Monday, Jul. 13, 1981
Clausen's Debut
A new boss at the World Bank
Timidity was hardly his trademark during eleven years as the head of San Francisco's Bank of America. Yet when A.W. (Alden Winship) Clausen, 58, moved into the president's office of his latest assignment last Wednesday, he sounded properly cautious. Said the new leader of the $40 billion World Bank: "I'm not a hip-shooter. I do my homework."
Clausen's mandate is anything but clear. Though Ronald Reagan approved his selection by Jimmy Carter last October, the White House has let Clausen understand in no uncertain terms that the Administration will be watching to see if the World Bank can become a more effective conduit for U.S. foreign aid. Dismayed with the liberal image that the bank acquired during the 13-year presidency of Robert S. McNamara, the White House has reluctantly agreed to provide money promised by the last Administration but at a slower pace.
Congress, too, seems wary of the bank's funding, especially when social programs are being trimmed. The House is threatening to make heavy cuts in U.S. contributions to the World Bank's affiliate, the International Development Association, which makes loans to the poorest countries at no interest.
Clausen, a Republican, is taking charge at a time when many of the 139 nations that belong to the bank are uneasy about the U.S.'s longstanding control over the institution. Ever since 1944, when the World Bank and the International Monetary Fund were jointly founded, the bank has been headed by an American and the IMF by a European. The U.S. still provides 21% of the World Bank's lending funds, but the country's foreign aid programs have not kept up with inflation in recent years. In 1970 U.S. foreign aid was, by almost any measure, one of the most generous programs in the world. But, on a per capita basis, the U.S. now ranks only an embarrassing 15th among industrialized nations in foreign aid, just ahead of Italy. Thus, to Third World nations, loans from the World Bank are now more important than ever.
The Bank's original task was to help finance the rebuilding of Europe after World War II. But over the years its focus has shifted increasingly toward Third World economic development. Last year it lent more than $12 billion to nearly 100 countries for projects such as mining, agricultural development, road building and rural electrification.
Clausen insists that the U.S. should continue to support the World Bank, if only out of self-interest.
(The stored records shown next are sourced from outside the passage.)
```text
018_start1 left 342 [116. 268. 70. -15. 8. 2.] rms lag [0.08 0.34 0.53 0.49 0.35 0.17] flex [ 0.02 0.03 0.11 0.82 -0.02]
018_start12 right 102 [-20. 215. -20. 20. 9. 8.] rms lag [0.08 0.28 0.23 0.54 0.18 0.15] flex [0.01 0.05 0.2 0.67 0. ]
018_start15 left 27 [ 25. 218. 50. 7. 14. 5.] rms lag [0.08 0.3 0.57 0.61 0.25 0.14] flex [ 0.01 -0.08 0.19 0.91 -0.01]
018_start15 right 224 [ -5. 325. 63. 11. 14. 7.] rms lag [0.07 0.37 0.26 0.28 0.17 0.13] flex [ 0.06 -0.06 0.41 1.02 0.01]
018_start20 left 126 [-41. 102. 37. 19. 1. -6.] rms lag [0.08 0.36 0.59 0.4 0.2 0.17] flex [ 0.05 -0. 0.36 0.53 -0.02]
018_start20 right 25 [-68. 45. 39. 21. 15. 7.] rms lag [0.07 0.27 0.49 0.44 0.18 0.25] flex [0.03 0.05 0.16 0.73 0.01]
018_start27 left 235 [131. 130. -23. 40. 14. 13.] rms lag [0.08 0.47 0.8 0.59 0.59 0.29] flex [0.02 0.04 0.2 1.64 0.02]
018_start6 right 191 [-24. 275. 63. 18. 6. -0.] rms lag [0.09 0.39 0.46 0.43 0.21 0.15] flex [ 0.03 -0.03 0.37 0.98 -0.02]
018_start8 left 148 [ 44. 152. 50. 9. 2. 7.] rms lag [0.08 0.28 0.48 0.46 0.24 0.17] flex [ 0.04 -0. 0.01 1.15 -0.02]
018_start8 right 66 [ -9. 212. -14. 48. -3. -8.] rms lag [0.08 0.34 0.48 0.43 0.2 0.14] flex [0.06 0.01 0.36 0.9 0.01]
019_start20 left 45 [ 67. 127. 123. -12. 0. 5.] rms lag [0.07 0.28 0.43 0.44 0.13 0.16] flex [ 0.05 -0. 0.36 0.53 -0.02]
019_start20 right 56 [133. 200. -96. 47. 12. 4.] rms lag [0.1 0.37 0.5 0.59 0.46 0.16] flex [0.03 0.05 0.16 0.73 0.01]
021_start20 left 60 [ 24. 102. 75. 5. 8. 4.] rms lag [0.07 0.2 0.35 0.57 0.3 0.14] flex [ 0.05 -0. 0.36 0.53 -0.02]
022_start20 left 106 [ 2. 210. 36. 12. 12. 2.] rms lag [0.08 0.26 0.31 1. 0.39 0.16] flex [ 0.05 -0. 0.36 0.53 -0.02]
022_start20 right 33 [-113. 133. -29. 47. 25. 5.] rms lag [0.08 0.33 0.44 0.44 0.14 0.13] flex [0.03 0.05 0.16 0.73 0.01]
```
Says he: "The stronger those Third World countries become, the more they can absorb our products, and that means jobs at home." About 12% of the U.S. gross national product already depends upon foreign trade, and the figure seems certain to grow still higher by the end of the 1980s.
Even so, Clausen may still have to back off from at least some of the super-generous loan proposals made by his predecessor. Before he stepped down last month, McNamara, 65, set in motion an ambitious program to expand World Bank lending, already at $12 billion annually, to a full $30 billion by 1985, Raising that much money may simply be beyond the World Bank's powers without huge infusions of new capital from the U.S.
As Clausen knows, the key to winning renewed U.S. backing for the World Bank will be convincing the Reagan Administration that the bank will eventually expand U.S. business opportunities as well as enhance free enterprise abroad. To get that message across, Clausen plans to devote considerable time to selling the American public on the bank. Says he: "I'm going to spread the gospel about an important institution."
He may have trouble getting his message across in the White House. Clausen insists that the President has already assured him of support, but several high Administration officials have questioned the bank's funding. One sign of the fight awaiting Clausen in his new task is a study that has been commissioned by Treasury Under Secretary Beryl Sprinkel, a leading Administration advocate of sharply reduced federal spending. Its purpose: to see whether loans by the World Bank have tended to favor socialist countries. Says Clausen of the study: "I don't think we should have to answer any 'Have you stopped beating your wife?' questions."